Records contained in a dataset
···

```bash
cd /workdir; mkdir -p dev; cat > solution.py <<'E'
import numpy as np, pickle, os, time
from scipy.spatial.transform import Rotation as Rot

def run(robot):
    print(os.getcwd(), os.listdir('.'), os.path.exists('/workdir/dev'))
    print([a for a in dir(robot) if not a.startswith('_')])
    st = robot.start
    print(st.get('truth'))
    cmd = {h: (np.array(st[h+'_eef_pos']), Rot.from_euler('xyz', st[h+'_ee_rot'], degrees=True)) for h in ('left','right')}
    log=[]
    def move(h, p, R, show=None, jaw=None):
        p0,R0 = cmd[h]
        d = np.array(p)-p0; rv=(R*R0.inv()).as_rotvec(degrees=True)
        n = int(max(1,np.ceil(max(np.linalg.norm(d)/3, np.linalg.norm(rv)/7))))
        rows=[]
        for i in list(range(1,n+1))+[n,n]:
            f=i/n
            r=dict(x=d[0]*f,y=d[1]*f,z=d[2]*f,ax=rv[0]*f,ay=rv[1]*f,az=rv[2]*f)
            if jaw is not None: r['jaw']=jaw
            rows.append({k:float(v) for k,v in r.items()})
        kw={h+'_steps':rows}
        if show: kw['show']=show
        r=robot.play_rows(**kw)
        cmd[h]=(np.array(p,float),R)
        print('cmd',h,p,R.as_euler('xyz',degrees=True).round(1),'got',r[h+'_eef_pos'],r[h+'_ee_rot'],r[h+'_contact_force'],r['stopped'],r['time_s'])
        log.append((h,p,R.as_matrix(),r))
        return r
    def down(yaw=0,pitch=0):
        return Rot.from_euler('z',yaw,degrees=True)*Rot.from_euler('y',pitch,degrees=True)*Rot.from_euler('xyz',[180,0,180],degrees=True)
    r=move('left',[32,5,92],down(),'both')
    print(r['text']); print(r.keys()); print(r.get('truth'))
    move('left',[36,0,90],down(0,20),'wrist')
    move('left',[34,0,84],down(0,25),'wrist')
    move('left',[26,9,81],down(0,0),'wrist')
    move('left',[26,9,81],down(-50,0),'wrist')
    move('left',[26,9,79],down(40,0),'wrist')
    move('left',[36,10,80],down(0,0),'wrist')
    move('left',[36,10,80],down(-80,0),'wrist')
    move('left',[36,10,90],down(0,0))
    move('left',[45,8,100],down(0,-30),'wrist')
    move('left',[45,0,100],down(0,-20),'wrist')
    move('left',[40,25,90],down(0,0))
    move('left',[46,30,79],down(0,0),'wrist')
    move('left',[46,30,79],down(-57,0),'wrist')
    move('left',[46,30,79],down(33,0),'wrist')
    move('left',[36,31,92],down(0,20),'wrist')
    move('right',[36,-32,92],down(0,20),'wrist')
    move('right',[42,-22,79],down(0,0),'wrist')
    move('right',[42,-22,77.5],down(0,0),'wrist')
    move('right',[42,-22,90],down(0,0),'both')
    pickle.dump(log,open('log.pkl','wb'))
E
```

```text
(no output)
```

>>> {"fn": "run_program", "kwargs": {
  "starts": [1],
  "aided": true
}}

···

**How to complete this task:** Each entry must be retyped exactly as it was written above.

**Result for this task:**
```bash
cd /workdir; mkdir -p dev; cat > solution.py <<'E'
import numpy as np, pickle, os, time
from scipy.spatial.transform import Rotation as Rot

def run(robot):
    print(os.getcwd(), os.listdir('.'), os.path.exists('/workdir/dev'))
    print([a for a in dir(robot) if not a.startswith('_')])
    st = robot.start
    print(st.get('truth'))
    cmd = {h: (np.array(st[h+'_eef_pos']), Rot.from_euler('xyz', st[h+'_ee_rot'], degrees=True)) for h in ('left','right')}
    log=[]
    def move(h, p, R, show=None, jaw=None):
        p0,R0 = cmd[h]
        d = np.array(p)-p0; rv=(R*R0.inv()).as_rotvec(degrees=True)
        n = int(max(1,np.ceil(max(np.linalg.norm(d)/3, np.linalg.norm(rv)/7))))
        rows=[]
        for i in list(range(1,n+1))+[n,n]:
            f=i/n
            r=dict(x=d[0]*f,y=d[1]*f,z=d[2]*f,ax=rv[0]*f,ay=rv[1]*f,az=rv[2]*f)
            if jaw is not None: r['jaw']=jaw
            rows.append({k:float(v) for k,v in r.items()})
        kw={h+'_steps':rows}
        if show: kw['show']=show
        r=robot.play_rows(**kw)
        cmd[h]=(np.array(p,float),R)
        print('cmd',h,p,R.as_euler('xyz',degrees=True).round(1),'got',r[h+'_eef_pos'],r[h+'_ee_rot'],r[h+'_contact_force'],r['stopped'],r['time_s'])
        log.append((h,p,R.as_matrix(),r))
        return r
    def down(yaw=0,pitch=0):
        return Rot.from_euler('z',yaw,degrees=True)*Rot.from_euler('y',pitch,degrees=True)*Rot.from_euler('xyz',[180,0,180],degrees=True)
    r=move('left',[32,5,92],down(),'both')
    print(r['text']); print(r.keys()); print(r.get('truth'))
    move('left',[36,0,90],down(0,20),'wrist')
    move('left',[34,0,84],down(0,25),'wrist')
    move('left',[26,9,81],down(0,0),'wrist')
    move('left',[26,9,81],down(-50,0),'wrist')
    move('left',[26,9,79],down(40,0),'wrist')
    move('left',[36,10,80],down(0,0),'wrist')
    move('left',[36,10,80],down(-80,0),'wrist')
    move('left',[36,10,90],down(0,0))
    move('left',[45,8,100],down(0,-30),'wrist')
    move('left',[45,0,100],down(0,-20),'wrist')
    move('left',[40,25,90],down(0,0))
    move('left',[46,30,79],down(0,0),'wrist')
    move('left',[46,30,79],down(-57,0),'wrist')
    move('left',[46,30,79],down(33,0),'wrist')
    move('left',[36,31,92],down(0,20),'wrist')
    move('right',[36,-32,92],down(0,20),'wrist')
    move('right',[42,-22,79],down(0,0),'wrist')
    move('right',[42,-22,77.5],down(0,0),'wrist')
    move('right',[42,-22,90],down(0,0),'both')
    pickle.dump(log,open('log.pkl','wb'))
E
```

```text
(no output)
```

>>> {"fn": "run_program", "kwargs": {
  "starts": [1],
  "aided": true
}}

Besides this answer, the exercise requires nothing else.